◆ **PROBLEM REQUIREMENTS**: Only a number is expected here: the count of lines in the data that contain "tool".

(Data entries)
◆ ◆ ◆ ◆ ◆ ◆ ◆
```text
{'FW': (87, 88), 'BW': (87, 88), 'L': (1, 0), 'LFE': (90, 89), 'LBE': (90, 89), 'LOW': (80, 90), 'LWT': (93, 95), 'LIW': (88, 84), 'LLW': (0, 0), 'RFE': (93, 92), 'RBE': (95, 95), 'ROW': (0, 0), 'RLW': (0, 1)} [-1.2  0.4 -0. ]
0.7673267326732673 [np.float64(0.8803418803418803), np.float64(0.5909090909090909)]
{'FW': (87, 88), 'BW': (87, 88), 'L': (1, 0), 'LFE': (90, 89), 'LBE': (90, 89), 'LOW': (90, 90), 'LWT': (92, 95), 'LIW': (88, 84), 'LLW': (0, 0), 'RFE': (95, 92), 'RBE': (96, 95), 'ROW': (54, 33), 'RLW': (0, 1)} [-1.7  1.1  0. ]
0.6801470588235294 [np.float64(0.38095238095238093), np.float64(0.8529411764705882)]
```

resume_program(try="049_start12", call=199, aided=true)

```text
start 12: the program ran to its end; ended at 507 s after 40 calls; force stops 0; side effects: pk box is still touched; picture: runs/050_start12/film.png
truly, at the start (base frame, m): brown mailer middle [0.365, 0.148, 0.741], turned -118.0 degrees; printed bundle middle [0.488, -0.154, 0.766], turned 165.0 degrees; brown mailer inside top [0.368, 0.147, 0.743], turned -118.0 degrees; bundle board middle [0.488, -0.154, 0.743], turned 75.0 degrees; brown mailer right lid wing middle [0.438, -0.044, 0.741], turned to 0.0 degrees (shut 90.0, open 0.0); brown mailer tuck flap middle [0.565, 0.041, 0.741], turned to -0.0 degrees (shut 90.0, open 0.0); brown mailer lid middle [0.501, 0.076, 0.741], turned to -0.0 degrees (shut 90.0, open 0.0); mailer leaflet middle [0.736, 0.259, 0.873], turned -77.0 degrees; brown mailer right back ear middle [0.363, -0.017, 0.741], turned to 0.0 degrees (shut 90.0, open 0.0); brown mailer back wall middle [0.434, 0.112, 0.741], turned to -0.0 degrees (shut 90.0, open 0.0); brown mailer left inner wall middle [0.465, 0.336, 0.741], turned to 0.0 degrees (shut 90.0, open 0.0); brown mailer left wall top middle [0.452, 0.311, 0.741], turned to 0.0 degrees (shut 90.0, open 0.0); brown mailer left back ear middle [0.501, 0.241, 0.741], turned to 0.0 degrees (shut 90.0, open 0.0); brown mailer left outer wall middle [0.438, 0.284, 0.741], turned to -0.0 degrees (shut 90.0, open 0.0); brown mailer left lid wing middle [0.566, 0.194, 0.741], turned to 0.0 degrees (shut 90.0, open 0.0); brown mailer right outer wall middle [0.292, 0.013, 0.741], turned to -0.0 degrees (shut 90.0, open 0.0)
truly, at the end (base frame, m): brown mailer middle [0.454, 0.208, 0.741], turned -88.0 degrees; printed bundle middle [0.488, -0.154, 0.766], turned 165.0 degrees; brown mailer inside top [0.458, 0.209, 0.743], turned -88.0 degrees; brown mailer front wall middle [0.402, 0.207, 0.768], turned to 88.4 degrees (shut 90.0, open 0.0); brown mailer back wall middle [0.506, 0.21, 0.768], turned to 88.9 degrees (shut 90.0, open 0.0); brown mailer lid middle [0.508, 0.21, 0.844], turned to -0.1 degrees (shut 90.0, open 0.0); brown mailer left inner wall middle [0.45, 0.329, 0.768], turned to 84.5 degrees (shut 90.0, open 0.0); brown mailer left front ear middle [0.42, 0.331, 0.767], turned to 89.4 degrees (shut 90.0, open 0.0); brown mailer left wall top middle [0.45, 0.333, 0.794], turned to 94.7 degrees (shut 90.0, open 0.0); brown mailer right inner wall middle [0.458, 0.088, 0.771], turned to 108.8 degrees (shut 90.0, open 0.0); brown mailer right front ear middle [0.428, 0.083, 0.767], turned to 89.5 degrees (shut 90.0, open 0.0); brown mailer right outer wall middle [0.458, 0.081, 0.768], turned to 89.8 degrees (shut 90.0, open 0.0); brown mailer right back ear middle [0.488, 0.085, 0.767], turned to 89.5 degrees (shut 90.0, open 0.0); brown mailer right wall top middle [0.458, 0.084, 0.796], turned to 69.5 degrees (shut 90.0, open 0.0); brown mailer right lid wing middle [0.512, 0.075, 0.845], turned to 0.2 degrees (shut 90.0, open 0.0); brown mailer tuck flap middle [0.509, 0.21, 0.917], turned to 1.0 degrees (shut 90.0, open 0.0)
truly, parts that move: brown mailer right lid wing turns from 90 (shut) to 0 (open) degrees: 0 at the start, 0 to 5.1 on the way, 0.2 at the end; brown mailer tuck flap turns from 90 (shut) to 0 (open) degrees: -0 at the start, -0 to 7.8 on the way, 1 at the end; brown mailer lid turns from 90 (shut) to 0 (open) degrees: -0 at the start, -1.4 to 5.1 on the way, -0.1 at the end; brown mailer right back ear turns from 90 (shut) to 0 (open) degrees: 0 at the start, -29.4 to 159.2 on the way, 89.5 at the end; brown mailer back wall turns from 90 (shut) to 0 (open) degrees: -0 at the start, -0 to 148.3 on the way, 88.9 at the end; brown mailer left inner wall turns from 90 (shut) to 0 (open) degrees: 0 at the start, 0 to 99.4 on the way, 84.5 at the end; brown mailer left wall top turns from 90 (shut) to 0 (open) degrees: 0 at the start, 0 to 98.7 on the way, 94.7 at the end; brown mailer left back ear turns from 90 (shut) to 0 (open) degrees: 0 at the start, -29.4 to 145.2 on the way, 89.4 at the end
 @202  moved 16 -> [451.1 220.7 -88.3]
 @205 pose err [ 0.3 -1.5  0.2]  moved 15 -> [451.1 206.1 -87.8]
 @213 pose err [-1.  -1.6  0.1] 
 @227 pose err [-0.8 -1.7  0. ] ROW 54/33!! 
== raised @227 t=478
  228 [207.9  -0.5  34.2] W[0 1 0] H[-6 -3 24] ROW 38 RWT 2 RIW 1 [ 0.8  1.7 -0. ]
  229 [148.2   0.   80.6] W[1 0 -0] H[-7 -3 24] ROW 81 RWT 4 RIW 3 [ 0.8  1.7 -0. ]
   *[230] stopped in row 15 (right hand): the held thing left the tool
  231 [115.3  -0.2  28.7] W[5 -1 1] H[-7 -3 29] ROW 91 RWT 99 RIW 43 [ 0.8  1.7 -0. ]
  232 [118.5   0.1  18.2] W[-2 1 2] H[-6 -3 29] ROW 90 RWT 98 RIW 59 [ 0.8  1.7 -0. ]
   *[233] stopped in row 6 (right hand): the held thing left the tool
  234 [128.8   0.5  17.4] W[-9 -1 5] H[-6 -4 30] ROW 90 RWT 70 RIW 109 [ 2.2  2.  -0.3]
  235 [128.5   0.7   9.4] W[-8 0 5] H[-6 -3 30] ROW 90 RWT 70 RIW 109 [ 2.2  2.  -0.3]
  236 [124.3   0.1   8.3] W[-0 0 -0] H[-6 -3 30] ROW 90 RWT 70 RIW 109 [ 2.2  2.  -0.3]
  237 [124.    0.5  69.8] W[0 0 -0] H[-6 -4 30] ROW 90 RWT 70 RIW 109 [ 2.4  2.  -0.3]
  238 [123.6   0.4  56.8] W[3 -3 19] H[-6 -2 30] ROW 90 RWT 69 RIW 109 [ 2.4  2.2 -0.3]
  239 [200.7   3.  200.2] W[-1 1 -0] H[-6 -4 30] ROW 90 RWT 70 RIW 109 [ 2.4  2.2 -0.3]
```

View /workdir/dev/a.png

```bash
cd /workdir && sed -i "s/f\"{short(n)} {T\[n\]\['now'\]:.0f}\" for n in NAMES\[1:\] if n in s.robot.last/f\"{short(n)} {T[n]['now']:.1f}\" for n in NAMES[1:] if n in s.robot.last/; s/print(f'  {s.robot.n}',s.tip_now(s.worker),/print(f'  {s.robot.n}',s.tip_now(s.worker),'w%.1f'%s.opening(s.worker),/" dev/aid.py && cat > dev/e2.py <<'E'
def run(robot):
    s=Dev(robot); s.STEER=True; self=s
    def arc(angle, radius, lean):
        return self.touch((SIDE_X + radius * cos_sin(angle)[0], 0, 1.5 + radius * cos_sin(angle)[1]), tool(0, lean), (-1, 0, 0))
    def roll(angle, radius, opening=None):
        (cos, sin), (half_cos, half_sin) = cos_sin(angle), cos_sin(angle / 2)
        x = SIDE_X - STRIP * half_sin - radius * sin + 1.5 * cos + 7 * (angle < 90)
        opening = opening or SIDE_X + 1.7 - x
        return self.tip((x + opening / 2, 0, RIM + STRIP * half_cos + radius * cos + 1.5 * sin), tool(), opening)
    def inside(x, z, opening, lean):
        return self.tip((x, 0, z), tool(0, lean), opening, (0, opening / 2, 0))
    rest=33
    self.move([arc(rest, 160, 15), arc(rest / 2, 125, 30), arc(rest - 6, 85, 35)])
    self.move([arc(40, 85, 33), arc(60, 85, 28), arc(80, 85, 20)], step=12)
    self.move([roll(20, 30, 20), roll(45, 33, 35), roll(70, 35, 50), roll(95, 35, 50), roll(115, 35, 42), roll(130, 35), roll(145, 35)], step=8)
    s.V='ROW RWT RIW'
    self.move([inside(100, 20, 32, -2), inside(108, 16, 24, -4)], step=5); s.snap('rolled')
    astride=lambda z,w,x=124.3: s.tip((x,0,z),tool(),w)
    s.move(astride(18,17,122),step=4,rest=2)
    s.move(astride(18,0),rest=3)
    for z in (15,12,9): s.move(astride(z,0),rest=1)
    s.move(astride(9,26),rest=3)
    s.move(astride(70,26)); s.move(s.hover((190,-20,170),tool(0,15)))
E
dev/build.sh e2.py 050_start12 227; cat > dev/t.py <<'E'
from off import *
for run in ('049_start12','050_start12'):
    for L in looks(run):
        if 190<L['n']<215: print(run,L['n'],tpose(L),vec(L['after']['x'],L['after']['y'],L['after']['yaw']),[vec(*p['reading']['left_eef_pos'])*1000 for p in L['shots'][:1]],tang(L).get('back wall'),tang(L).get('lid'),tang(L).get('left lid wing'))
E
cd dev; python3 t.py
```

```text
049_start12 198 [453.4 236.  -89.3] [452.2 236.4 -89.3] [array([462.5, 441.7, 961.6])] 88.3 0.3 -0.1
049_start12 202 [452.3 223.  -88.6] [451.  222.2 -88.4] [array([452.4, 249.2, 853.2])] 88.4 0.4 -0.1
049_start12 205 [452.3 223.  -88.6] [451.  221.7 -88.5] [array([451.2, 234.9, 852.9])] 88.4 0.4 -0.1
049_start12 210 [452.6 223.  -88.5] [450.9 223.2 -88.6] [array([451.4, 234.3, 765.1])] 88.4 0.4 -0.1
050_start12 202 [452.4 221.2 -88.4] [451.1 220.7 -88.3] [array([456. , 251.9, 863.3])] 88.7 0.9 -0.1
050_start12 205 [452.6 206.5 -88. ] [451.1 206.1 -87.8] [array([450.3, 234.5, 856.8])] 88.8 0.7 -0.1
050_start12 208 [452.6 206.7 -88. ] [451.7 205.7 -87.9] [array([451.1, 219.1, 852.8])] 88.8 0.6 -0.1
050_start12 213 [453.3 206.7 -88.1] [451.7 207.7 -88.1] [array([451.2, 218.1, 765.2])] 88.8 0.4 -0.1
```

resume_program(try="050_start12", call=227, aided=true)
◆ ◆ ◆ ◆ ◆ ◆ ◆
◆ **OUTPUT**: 7